Late with filing a tax return with the IRS? Didn’t correctly figure and pay what you owe? Did something you weren’t supposed to do? Don’t worry. While the tax law has multiple penalties in place to discourage and punish mistakes, there are many ways in which you can get them lifted. In tax parlance, this is called penalty abatement. Generally, penalty relief falls into 4 categories: reasonable cause, penalty exceptions created in the Tax Code, administrative waivers from the IRS, and correction of IRS errors.
The following is excerpted from my book J.K. Lasser’s Small Business Taxes 2022, which will be released in December 2021.
Reasonable Cause
Reasonable cause is based on the facts and circumstances in each situation and allows the IRS to provide relief from a penalty that would otherwise be assessed. Reasonable cause relief is generally granted if you exercised ordinary business care and prudence in determining your tax obligations but nevertheless failed to comply with those obligations. Ordinary business care and prudence requires you to make reasonable effort to determine your tax obligations. In assessing whether you exercised reasonable care, the IRS looks at the reason given, your past compliance history, the time between the event that triggered the noncompliance and subsequent compliance, and whether there were circumstances beyond your control (e.g., serious illness, fire, or storm). Ignorance of the law is no excuse.
For small partnerships and S corporations (those with 10 or fewer owners), reasonable cause is met automatically if all owners are natural persons (and not nonresident aliens), all owners receive equal allocations of each entity item, and all owners have reported these items on their personal returns.
Whether your reliance on erroneous advice from a CPA or other tax professional constitutes reasonable cause depends on the penalty.
Waivers in the Tax Code
The law may provide you with an out. Examples:
- Using postponements of deadlines by reason of a federally declared natural disaster or for other reasons.
- Relying on the written advice of the IRS, which turns out to be incorrect.

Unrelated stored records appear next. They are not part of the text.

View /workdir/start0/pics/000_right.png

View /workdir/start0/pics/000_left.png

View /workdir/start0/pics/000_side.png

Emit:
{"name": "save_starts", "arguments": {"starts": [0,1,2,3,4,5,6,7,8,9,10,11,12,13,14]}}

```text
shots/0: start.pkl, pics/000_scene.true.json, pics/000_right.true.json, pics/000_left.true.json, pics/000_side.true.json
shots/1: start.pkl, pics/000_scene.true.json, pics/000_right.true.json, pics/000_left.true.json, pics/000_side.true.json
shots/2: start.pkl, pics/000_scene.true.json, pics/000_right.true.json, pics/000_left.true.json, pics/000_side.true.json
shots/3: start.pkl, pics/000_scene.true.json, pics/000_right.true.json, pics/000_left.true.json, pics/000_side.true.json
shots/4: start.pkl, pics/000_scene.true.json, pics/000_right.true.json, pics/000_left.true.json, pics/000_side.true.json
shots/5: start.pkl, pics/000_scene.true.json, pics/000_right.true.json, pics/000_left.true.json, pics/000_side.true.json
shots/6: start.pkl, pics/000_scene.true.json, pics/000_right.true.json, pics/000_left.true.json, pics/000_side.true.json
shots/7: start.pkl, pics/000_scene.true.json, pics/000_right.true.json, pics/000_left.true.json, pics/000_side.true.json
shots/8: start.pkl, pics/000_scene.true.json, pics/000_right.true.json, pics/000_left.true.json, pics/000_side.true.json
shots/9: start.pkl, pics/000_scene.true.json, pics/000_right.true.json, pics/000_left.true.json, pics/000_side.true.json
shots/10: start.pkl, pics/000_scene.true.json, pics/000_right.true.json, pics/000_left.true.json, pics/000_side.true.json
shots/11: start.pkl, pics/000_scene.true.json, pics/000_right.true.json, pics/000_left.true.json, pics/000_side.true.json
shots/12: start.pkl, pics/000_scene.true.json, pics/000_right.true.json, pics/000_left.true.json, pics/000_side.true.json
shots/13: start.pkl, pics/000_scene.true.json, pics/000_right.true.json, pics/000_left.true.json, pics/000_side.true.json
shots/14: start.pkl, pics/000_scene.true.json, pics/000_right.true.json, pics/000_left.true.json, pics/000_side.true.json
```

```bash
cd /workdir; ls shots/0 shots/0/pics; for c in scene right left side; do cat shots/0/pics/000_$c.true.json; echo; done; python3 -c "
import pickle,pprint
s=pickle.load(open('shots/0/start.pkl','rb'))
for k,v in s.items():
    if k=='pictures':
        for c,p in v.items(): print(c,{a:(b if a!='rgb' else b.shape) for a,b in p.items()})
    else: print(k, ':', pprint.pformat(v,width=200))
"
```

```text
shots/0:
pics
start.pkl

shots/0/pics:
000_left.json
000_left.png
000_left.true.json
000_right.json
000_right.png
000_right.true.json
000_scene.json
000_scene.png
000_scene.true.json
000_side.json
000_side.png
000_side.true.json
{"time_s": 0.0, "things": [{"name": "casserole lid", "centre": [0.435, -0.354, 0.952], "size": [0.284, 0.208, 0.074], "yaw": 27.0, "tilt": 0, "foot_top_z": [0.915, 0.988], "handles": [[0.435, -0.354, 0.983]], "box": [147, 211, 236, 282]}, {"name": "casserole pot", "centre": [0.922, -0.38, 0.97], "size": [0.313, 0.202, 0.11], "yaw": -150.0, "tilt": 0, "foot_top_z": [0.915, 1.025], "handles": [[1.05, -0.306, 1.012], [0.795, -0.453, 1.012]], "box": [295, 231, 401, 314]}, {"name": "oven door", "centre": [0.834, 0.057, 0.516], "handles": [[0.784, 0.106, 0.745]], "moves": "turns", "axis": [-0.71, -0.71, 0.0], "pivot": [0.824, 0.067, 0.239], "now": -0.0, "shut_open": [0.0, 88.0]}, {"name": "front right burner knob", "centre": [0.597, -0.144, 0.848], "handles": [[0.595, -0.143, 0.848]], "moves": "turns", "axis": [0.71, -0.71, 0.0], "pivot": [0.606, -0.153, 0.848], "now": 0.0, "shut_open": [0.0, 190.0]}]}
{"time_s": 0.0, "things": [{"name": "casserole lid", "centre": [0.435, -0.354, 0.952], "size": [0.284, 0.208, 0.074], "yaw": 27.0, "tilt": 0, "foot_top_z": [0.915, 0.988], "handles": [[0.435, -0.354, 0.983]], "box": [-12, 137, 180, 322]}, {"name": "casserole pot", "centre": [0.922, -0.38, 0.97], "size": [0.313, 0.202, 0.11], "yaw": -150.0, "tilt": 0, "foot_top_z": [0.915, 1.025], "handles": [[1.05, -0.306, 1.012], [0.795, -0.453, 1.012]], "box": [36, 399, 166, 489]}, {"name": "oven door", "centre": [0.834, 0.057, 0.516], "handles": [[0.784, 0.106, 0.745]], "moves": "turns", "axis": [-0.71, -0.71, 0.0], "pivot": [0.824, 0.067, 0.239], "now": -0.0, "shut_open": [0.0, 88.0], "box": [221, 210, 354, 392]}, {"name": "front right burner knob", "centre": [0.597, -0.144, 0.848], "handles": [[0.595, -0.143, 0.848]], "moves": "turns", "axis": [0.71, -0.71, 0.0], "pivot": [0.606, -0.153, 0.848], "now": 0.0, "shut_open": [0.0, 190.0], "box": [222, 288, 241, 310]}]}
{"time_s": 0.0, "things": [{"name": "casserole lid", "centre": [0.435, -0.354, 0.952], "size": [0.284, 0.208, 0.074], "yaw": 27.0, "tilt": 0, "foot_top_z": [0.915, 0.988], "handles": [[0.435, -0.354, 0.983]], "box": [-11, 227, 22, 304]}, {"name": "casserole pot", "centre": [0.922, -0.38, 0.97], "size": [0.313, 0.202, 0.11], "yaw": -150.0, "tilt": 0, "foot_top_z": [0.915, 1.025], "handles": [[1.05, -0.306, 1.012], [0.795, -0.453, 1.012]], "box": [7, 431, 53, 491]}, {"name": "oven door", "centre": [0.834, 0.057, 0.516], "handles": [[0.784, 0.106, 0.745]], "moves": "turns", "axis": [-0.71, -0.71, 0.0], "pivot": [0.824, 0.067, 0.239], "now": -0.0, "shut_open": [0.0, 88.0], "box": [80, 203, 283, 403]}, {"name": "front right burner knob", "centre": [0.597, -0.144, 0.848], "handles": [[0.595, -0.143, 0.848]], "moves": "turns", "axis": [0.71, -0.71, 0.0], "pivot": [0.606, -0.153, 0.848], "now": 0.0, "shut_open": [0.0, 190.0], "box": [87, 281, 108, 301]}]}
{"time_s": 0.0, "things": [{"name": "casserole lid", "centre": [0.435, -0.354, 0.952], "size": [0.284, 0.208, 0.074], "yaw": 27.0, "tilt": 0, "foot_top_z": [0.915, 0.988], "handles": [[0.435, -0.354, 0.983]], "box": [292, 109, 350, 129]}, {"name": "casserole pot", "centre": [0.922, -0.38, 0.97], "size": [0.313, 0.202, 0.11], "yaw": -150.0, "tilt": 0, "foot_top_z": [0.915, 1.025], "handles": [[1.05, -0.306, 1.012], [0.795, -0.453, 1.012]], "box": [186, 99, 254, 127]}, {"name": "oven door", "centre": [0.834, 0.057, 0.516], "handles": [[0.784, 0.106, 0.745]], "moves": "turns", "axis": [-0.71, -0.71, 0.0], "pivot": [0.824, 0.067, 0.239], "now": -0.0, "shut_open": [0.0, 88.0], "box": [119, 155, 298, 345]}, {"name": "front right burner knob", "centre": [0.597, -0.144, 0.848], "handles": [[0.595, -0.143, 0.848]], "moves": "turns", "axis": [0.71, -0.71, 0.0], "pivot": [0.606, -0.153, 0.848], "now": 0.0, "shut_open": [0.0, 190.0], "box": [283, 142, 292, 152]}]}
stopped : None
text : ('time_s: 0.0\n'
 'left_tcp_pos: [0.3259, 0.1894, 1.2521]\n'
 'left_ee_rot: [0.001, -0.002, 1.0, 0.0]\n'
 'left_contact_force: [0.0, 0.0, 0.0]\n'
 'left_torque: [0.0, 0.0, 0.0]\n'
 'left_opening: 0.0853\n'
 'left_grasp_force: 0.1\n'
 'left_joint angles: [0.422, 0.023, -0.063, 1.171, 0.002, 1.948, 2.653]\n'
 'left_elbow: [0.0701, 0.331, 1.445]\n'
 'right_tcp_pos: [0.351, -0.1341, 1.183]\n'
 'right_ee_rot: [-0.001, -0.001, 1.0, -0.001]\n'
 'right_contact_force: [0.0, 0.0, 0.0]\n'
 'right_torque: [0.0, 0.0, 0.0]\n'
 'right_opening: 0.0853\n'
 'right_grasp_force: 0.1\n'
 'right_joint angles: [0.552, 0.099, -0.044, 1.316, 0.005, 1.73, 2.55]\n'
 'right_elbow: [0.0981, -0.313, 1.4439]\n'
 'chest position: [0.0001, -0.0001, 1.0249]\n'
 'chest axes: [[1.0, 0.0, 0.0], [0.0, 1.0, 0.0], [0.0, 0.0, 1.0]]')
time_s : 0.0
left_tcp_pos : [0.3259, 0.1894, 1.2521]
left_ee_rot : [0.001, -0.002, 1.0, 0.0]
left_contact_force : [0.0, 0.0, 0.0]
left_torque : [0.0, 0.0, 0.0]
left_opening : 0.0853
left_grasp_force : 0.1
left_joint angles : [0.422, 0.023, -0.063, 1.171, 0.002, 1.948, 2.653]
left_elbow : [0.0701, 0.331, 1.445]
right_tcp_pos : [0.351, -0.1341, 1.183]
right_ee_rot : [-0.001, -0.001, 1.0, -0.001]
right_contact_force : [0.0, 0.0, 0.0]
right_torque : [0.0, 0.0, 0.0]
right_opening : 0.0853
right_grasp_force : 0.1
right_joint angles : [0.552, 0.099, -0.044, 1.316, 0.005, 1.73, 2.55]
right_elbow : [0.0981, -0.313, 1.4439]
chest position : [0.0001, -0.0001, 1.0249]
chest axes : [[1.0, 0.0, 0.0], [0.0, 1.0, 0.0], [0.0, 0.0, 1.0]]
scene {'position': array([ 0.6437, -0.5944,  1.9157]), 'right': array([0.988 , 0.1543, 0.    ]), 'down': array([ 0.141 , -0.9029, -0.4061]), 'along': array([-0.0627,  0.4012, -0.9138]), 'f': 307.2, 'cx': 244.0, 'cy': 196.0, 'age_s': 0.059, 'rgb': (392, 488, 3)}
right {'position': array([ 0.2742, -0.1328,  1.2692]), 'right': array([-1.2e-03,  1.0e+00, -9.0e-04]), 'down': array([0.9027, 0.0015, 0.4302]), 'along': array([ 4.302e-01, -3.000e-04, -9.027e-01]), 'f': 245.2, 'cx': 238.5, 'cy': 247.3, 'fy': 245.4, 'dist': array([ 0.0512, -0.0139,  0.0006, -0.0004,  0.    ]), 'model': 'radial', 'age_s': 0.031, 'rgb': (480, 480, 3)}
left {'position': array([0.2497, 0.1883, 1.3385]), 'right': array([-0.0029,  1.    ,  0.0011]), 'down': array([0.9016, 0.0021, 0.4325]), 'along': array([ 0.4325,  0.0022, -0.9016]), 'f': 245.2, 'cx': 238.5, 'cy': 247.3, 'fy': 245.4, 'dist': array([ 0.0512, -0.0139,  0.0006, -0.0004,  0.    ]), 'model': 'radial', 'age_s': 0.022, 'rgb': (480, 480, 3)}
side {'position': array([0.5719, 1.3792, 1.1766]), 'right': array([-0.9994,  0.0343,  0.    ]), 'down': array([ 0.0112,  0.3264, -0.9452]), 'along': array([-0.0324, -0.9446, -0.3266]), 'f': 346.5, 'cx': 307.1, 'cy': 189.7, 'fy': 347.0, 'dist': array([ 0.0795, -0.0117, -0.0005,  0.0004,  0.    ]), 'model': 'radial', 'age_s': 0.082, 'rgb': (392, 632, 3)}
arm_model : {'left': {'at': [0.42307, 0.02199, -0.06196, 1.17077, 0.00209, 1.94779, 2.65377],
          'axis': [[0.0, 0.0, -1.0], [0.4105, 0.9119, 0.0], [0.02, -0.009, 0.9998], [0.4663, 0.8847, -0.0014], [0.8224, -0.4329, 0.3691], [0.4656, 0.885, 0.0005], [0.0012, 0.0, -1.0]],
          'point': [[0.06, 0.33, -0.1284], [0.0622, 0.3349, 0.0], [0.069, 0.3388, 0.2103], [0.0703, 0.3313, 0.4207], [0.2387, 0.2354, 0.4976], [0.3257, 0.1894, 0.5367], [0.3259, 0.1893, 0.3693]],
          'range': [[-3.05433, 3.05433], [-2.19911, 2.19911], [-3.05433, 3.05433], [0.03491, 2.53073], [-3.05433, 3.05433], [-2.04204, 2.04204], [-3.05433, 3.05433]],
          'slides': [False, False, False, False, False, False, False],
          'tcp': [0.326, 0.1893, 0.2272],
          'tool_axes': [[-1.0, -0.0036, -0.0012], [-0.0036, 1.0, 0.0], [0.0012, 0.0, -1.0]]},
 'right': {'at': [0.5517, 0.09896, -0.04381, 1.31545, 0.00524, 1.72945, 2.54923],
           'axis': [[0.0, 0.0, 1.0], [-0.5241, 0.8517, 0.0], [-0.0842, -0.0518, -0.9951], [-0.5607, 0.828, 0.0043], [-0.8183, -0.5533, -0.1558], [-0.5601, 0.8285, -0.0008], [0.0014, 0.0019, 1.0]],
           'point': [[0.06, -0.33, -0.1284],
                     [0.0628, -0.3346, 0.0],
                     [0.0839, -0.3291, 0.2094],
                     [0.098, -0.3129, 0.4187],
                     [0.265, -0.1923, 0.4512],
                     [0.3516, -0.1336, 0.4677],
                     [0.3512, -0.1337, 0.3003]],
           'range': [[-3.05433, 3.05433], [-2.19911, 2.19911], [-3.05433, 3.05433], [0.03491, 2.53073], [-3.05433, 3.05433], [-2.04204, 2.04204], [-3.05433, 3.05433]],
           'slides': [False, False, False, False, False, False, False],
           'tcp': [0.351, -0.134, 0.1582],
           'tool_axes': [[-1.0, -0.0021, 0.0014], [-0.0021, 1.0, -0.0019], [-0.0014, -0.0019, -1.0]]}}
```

- Using specific penalty relief for employment taxes when workers you’ve been treating as independent contractors are reclassified as employees. Section 530 of the Revenue Act of 1978 created this relief.
Administrative Waivers
The IRS has a number of programs that taxpayers can use to avoid penalties.
Examples are:
- Employee Plans Compliance Resolution Program (EPCRS) can be utilized to self-correct errors in qualified retirement plans.
- The penalty relief program for Form 5500-EZ can be used to obtain penalty relief for an overdue return.
- Underpayments of employment taxes can be self-corrected without interest (although penalties may apply). The amount of the underpayment must be paid by the time an adjusted return (e.g., Form 941-X, Adjusted Employer’s QUARTERLY Federal Tax Return or Claim for Return) is filed.
- Undue hardship relief for failing to pay taxes on time can be granted by filing Form 1127, Application of Extension of Time for Payment of Tax Due to Undue Hardship.
- Voluntary Classification Settlement Program (VCSP) may be used for reclassifying independent contractors as employees.
The Small Business/Self-Employed Division of the IRS is working on a new program to enable taxpayers to self-correct errors on their tax returns, which will help to minimize or possibly avoid penalties. The program is not yet up and running but will be covered when details become available.
First-Time Abatement Program
You may be able to escape a penalty under the IRS’s first-time abatement (FTA) penalty waiver program. To qualify, you must have done things right in the past 3 years and be otherwise in compliance with all filings and payment requirements.
Final thought
With the ever-growing complexity of tax rules for small business owners, incurring a penalty, at least once, is almost inevitable. Just remember, as famous football player and coach Paul Bear Bryant said: “When you make a mistake, there are only three things you should ever do about it: admit it, learn from it, and don’t repeat it.” Good luck.